Il existe deux points de vue sur la création de salles d’injection. Il y a d’abord l’analyse pragmatique : c’est celle des soignants, qui assistent à la souffrance des hommes et des femmes qui sont enchaînés à leur addiction, et des élus locaux, qui ont le devoir de prendre en compte les problèmes de voisinage liés à la mise en place de ce type de centres. Ces deux catégories sont à la recherche des solutions qui répondront à ce problème de santé publique.

Il y a ensuite ceux qui ont une vision juridique, voire idéologique. Selon eux, la loi est la loi et il n’y a pas à en démordre. Etienne Apaire (président de la Mission interministérielle de lutte contre la drogue et la toxicomanie) fait partie de ceux qui suivent cette ligne.

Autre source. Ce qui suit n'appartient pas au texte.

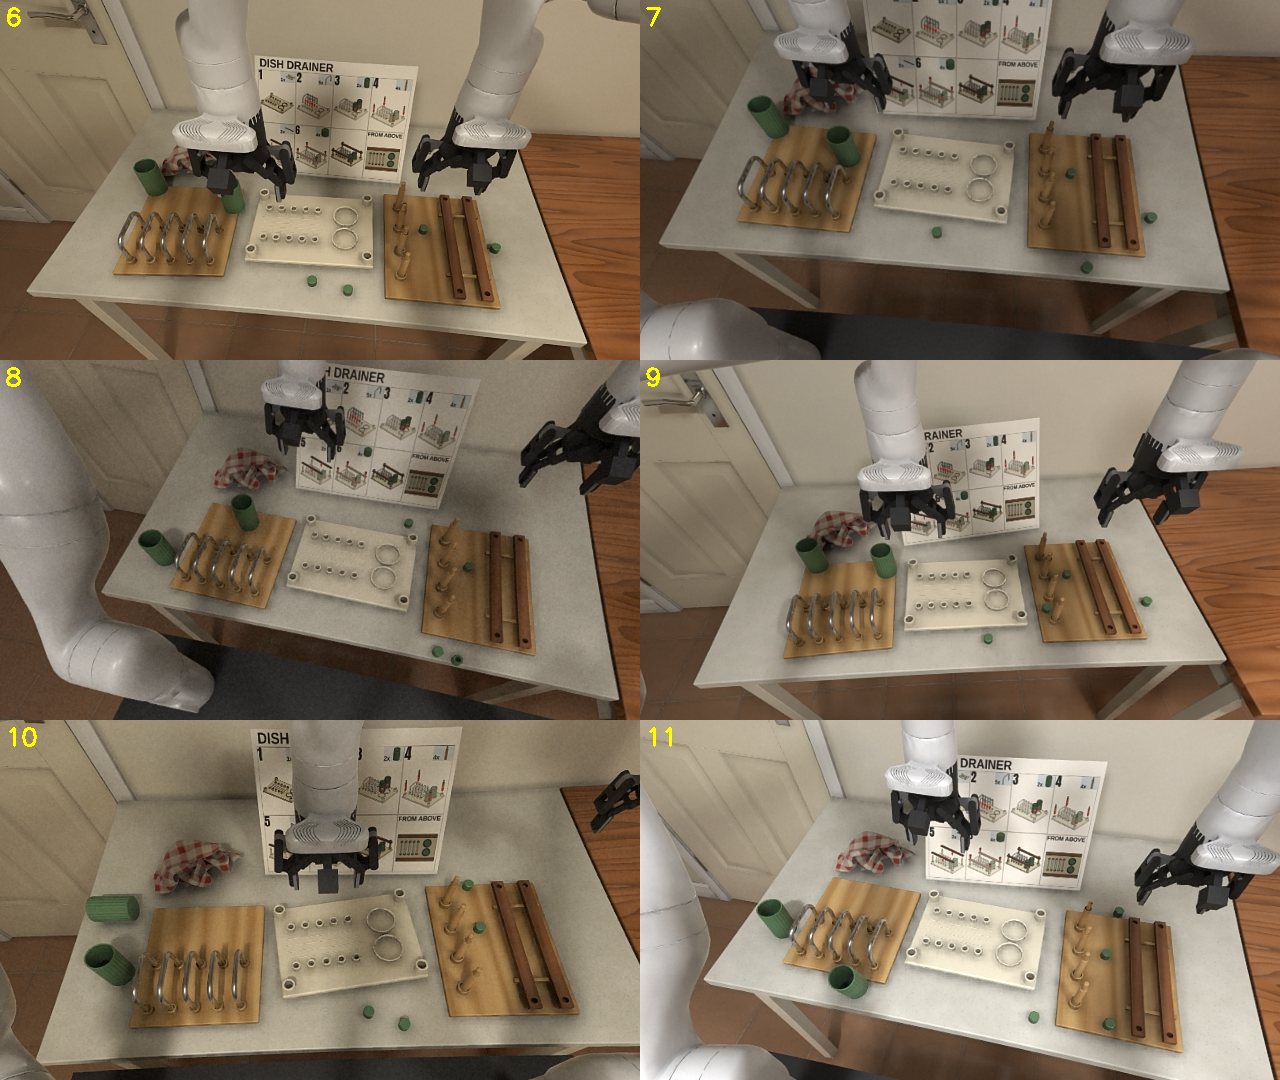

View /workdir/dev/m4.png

On n’imagine pas de ne pas venir en aide à un diabétique. Mais à un toxicomane, si ! Ce raisonnement est souvent tenu par ceux qui ne connaissent pas les toxicomanes et qui considèrent ces personnes comme des délinquants, pas comme des malades. Pour résumer leur analyse : celui qui fait ce qui est interdit n’a pas à être pris en charge.

Etienne Apaire s’est en effet déclaré résolument contre l’expérimentation des salles d’injection en France. Leur ouverture ne semble pas pour demain…

Roselyne Bachelot, ministre de la santé, a déclaré son intérêt pour une expérimentation. Est-ce la ministre de la santé ou Etienne Apaire qui décide des choix de santé publique aujourd’hui en France ?

De nombreux élus locaux se sont saisis du sujet. Marseille [dirigée par l’UMP] a mis en place un groupe de travail. Paris [dirigé par un élu PS] va faire de même. De nombreux rapports français et étrangers soulignent l’intérêt de santé publique des salles d’injection. La commission parlementaire ne pourra s’asseoir indéfiniment sur ce sujet.